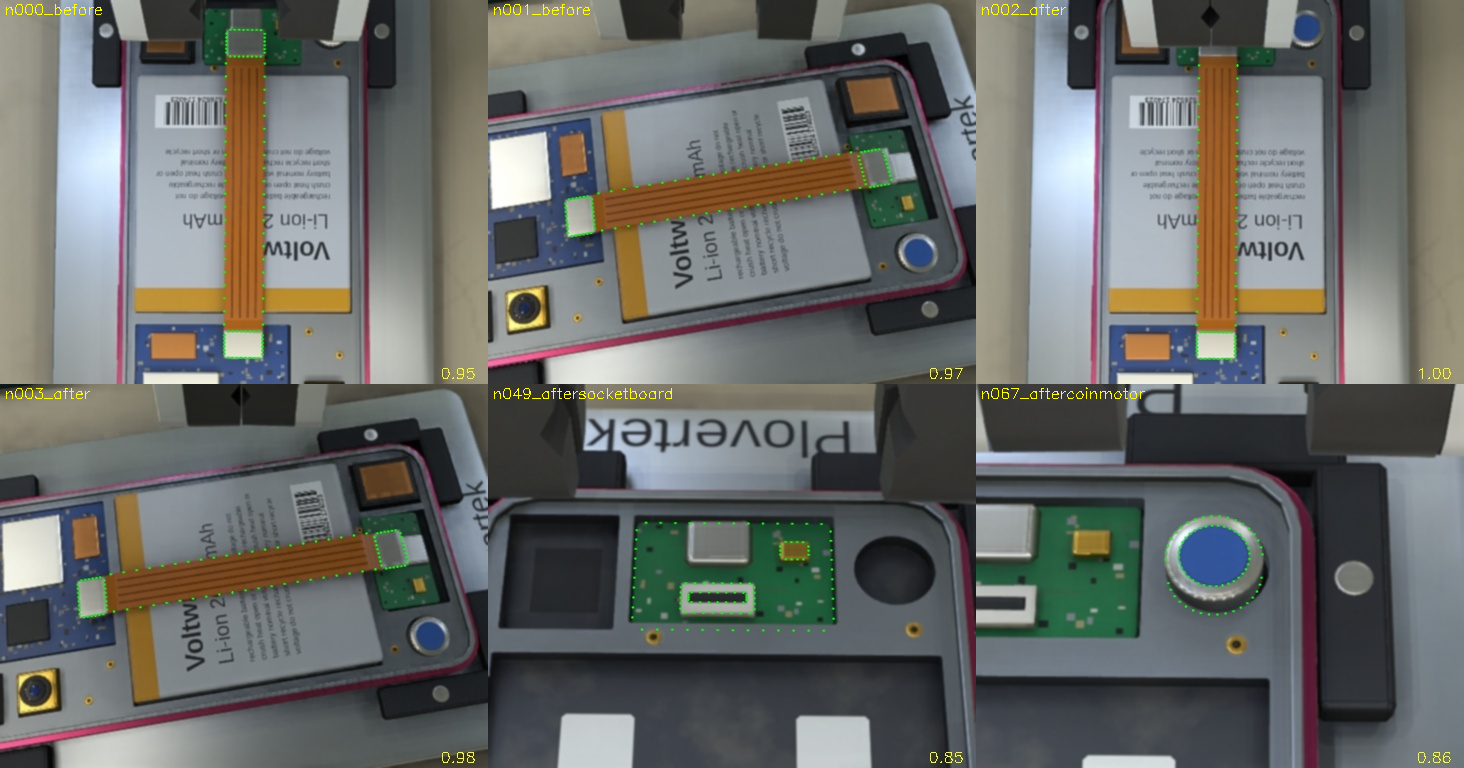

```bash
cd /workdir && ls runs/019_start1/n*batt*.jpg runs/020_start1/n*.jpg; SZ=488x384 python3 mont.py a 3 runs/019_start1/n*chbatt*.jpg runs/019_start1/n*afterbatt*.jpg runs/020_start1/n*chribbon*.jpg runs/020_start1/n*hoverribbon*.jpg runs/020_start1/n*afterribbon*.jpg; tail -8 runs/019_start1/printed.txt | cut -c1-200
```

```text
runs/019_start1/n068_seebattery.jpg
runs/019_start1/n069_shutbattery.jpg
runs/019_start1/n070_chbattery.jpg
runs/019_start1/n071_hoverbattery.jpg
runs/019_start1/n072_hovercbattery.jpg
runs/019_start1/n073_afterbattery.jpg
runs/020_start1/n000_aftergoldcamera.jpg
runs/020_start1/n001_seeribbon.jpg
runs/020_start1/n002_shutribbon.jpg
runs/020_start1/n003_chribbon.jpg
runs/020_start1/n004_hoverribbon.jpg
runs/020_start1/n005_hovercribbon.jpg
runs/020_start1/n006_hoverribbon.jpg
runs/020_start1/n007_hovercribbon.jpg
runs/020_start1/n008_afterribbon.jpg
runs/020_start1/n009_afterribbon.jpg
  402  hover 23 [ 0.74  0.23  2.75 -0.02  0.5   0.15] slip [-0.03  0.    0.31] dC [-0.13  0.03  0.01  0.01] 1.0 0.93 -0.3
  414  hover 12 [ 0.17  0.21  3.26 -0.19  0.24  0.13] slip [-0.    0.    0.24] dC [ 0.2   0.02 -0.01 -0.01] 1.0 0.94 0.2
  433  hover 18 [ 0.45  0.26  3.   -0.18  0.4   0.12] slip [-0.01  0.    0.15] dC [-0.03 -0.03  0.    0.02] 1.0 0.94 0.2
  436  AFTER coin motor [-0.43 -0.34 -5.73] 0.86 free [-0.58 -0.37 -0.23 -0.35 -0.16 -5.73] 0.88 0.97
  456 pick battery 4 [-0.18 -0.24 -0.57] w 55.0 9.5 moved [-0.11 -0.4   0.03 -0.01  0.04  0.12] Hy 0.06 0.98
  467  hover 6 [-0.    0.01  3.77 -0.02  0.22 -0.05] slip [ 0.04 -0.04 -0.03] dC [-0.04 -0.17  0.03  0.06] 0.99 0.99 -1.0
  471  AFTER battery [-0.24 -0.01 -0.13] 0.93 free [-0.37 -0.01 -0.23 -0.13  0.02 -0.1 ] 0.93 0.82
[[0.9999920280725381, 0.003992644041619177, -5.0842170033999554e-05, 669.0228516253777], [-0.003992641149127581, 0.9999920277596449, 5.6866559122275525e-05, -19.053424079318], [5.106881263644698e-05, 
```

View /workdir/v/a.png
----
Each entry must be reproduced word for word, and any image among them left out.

```bash
cd /workdir && ls runs/019_start1/n*batt*.jpg runs/020_start1/n*.jpg; SZ=488x384 python3 mont.py a 3 runs/019_start1/n*chbatt*.jpg runs/019_start1/n*afterbatt*.jpg runs/020_start1/n*chribbon*.jpg runs/020_start1/n*hoverribbon*.jpg runs/020_start1/n*afterribbon*.jpg; tail -8 runs/019_start1/printed.txt | cut -c1-200
```

```text
runs/019_start1/n068_seebattery.jpg
runs/019_start1/n069_shutbattery.jpg
runs/019_start1/n070_chbattery.jpg
runs/019_start1/n071_hoverbattery.jpg
runs/019_start1/n072_hovercbattery.jpg
runs/019_start1/n073_afterbattery.jpg
runs/020_start1/n000_aftergoldcamera.jpg
runs/020_start1/n001_seeribbon.jpg
runs/020_start1/n002_shutribbon.jpg
runs/020_start1/n003_chribbon.jpg
runs/020_start1/n004_hoverribbon.jpg
runs/020_start1/n005_hovercribbon.jpg
runs/020_start1/n006_hoverribbon.jpg
runs/020_start1/n007_hovercribbon.jpg
runs/020_start1/n008_afterribbon.jpg
runs/020_start1/n009_afterribbon.jpg
  402  hover 23 [ 0.74  0.23  2.75 -0.02  0.5   0.15] slip [-0.03  0.    0.31] dC [-0.13  0.03  0.01  0.01] 1.0 0.93 -0.3
  414  hover 12 [ 0.17  0.21  3.26 -0.19  0.24  0.13] slip [-0.    0.    0.24] dC [ 0.2   0.02 -0.01 -0.01] 1.0 0.94 0.2
  433  hover 18 [ 0.45  0.26  3.   -0.18  0.4   0.12] slip [-0.01  0.    0.15] dC [-0.03 -0.03  0.    0.02] 1.0 0.94 0.2
  436  AFTER coin motor [-0.43 -0.34 -5.73] 0.86 free [-0.58 -0.37 -0.23 -0.35 -0.16 -5.73] 0.88 0.97
  456 pick battery 4 [-0.18 -0.24 -0.57] w 55.0 9.5 moved [-0.11 -0.4   0.03 -0.01  0.04  0.12] Hy 0.06 0.98
  467  hover 6 [-0.    0.01  3.77 -0.02  0.22 -0.05] slip [ 0.04 -0.04 -0.03] dC [-0.04 -0.17  0.03  0.06] 0.99 0.99 -1.0
  471  AFTER battery [-0.24 -0.01 -0.13] 0.93 free [-0.37 -0.01 -0.23 -0.13  0.02 -0.1 ] 0.93 0.82
[[0.9999920280725381, 0.003992644041619177, -5.0842170033999554e-05, 669.0228516253777], [-0.003992641149127581, 0.9999920277596449, 5.6866559122275525e-05, -19.053424079318], [5.106881263644698e-05, 
```

View /workdir/v/a.png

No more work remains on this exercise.